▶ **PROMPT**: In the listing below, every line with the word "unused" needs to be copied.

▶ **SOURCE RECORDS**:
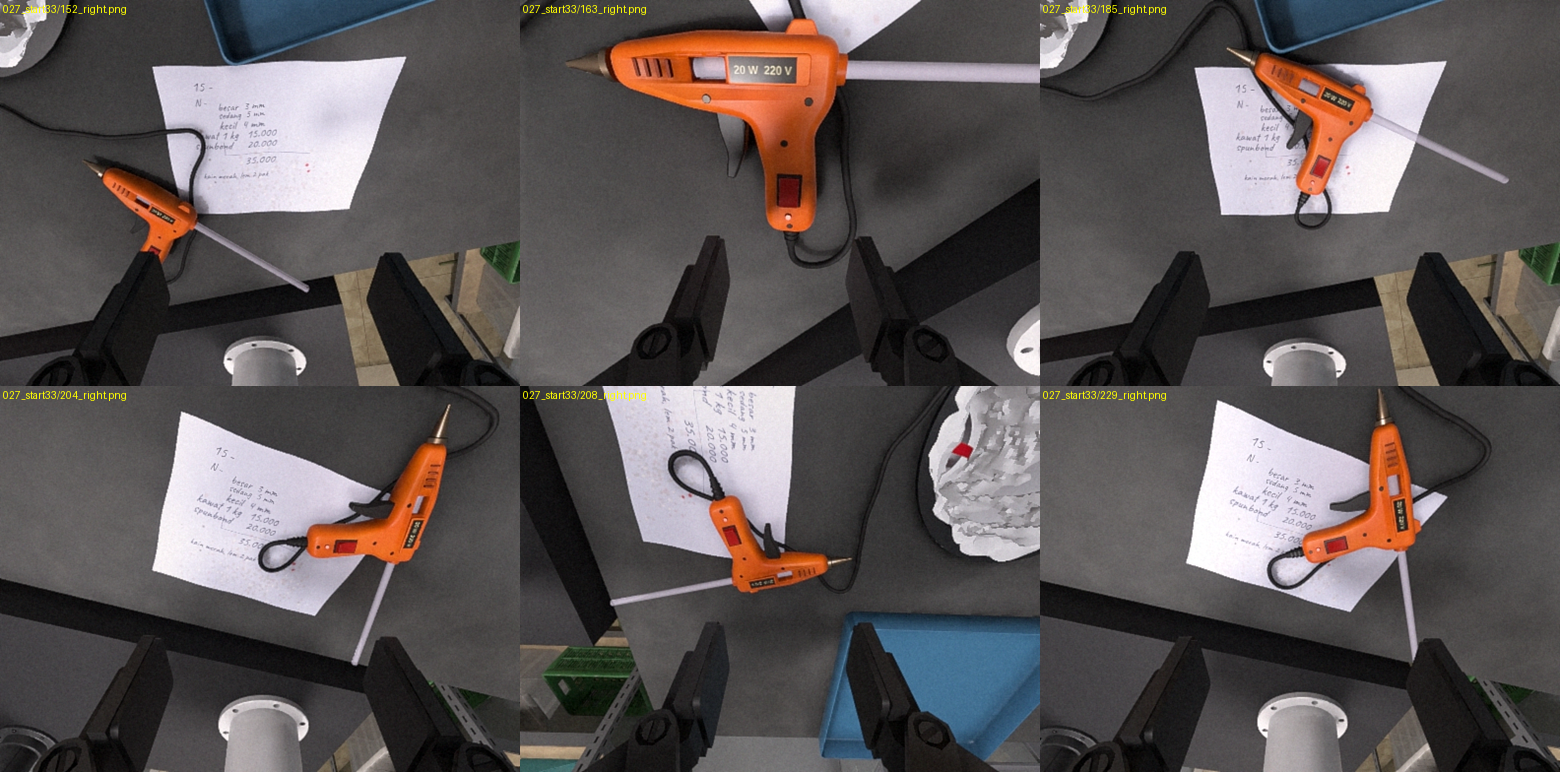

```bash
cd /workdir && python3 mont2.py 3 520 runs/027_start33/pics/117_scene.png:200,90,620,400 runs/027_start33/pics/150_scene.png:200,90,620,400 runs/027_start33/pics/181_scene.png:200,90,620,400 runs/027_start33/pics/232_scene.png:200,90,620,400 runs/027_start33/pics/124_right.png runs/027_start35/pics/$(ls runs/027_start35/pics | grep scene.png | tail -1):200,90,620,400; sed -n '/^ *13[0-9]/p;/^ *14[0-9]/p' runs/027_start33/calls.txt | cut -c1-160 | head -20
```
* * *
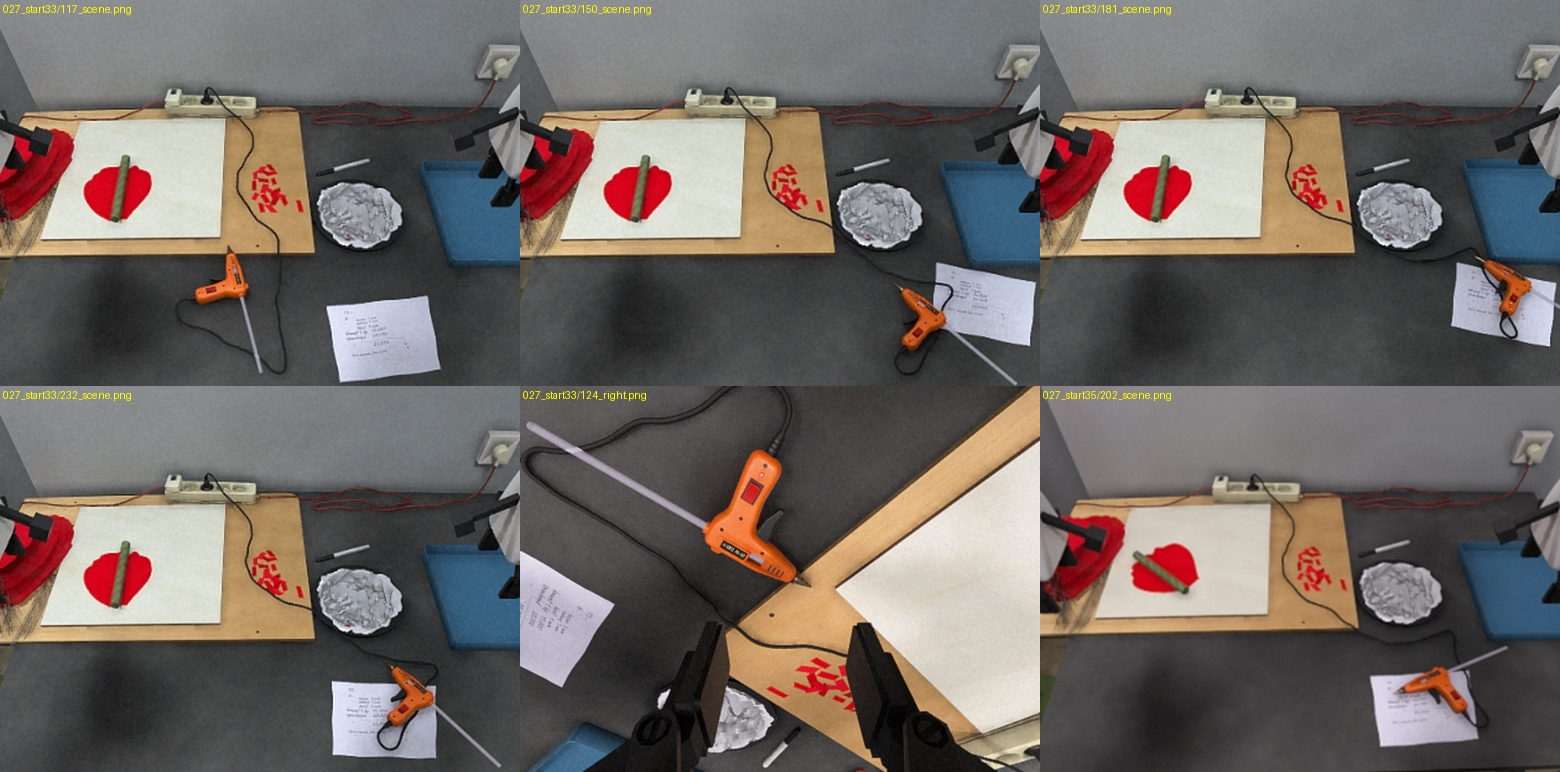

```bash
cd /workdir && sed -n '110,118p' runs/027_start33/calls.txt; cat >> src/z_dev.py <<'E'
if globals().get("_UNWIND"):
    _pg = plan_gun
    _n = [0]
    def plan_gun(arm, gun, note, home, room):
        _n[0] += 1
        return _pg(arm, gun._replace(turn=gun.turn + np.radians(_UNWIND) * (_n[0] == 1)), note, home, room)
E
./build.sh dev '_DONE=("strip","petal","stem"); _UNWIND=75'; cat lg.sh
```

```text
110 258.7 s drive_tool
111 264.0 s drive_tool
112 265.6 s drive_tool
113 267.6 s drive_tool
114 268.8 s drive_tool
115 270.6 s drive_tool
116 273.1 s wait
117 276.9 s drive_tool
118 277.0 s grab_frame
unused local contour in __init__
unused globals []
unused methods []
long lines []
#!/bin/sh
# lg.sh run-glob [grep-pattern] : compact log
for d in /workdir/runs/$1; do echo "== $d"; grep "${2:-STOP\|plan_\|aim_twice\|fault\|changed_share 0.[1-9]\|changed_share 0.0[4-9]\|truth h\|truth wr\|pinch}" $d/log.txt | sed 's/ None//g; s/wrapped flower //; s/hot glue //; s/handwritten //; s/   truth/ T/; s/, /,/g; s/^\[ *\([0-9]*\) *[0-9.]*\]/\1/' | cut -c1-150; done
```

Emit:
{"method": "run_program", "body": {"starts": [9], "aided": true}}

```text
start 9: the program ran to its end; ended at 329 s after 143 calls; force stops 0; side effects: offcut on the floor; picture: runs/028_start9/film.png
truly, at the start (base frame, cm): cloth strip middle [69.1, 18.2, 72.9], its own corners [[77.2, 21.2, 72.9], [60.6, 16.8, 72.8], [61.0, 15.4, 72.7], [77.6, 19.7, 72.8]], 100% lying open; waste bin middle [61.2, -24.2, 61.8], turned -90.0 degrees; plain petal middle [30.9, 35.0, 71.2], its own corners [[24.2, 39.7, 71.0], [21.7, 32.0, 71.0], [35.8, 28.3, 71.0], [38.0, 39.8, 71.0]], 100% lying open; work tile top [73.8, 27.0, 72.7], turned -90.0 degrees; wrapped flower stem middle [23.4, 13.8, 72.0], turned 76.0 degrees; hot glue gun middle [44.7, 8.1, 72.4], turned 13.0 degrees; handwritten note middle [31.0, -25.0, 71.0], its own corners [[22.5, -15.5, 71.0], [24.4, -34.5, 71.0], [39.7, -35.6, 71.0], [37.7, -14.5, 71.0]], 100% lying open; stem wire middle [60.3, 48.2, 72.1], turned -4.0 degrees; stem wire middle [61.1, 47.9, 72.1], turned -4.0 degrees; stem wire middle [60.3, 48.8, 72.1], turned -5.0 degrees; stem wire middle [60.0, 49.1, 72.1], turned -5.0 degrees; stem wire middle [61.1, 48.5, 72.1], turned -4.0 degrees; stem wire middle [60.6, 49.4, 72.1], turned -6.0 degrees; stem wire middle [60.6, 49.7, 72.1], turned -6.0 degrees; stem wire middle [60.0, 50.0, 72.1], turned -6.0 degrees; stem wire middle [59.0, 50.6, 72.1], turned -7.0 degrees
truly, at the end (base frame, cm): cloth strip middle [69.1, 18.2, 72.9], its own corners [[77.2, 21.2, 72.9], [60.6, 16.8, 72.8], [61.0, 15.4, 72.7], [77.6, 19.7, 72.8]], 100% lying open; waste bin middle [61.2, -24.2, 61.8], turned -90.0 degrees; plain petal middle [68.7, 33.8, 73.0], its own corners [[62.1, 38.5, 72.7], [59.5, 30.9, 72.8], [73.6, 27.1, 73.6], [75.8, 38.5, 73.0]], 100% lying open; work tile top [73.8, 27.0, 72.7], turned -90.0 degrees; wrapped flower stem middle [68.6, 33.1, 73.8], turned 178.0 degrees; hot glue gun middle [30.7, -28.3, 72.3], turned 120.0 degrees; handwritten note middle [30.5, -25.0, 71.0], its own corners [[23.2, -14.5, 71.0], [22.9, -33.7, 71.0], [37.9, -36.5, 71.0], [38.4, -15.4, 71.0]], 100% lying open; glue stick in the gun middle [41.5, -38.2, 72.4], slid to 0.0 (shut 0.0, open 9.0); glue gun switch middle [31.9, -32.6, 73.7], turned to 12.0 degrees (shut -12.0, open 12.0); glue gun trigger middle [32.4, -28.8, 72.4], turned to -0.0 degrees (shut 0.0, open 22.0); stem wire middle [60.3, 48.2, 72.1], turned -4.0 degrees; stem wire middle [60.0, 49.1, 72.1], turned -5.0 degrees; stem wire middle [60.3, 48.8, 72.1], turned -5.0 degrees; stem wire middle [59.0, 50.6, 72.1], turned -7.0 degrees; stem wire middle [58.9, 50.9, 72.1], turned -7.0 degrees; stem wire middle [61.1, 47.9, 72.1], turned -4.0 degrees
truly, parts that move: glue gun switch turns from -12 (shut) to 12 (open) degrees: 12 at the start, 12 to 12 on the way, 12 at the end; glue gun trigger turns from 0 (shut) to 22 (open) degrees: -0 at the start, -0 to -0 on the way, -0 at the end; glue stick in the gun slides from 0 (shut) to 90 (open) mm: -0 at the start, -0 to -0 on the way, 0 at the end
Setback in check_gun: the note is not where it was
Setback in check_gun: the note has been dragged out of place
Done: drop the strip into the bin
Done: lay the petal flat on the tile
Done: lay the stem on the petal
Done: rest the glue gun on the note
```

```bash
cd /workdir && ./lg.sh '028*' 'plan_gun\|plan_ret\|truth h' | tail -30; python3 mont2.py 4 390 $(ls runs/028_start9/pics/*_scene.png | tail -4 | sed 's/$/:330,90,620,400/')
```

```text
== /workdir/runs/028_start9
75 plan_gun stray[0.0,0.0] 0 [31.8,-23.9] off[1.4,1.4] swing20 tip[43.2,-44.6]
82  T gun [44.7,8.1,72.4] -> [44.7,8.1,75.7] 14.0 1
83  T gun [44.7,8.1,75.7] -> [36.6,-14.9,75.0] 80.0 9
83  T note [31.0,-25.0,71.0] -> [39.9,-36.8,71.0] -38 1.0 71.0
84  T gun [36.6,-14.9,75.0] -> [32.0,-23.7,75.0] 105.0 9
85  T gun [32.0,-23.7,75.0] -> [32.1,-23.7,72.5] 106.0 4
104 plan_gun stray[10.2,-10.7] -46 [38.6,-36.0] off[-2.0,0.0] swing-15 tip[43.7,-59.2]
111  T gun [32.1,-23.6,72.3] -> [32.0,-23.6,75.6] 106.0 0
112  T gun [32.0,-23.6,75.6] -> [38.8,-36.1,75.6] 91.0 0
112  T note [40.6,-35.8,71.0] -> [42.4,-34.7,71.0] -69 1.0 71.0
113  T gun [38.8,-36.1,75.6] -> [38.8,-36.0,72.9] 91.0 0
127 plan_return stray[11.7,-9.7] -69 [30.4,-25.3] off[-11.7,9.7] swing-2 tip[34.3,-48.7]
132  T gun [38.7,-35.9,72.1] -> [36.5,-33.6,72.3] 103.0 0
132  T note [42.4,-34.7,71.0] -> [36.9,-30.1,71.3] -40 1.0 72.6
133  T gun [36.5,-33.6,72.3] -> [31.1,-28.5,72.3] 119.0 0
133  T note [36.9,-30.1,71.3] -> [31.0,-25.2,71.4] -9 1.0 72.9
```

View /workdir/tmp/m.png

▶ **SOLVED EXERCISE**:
unused local contour in __init__
unused globals []
unused methods []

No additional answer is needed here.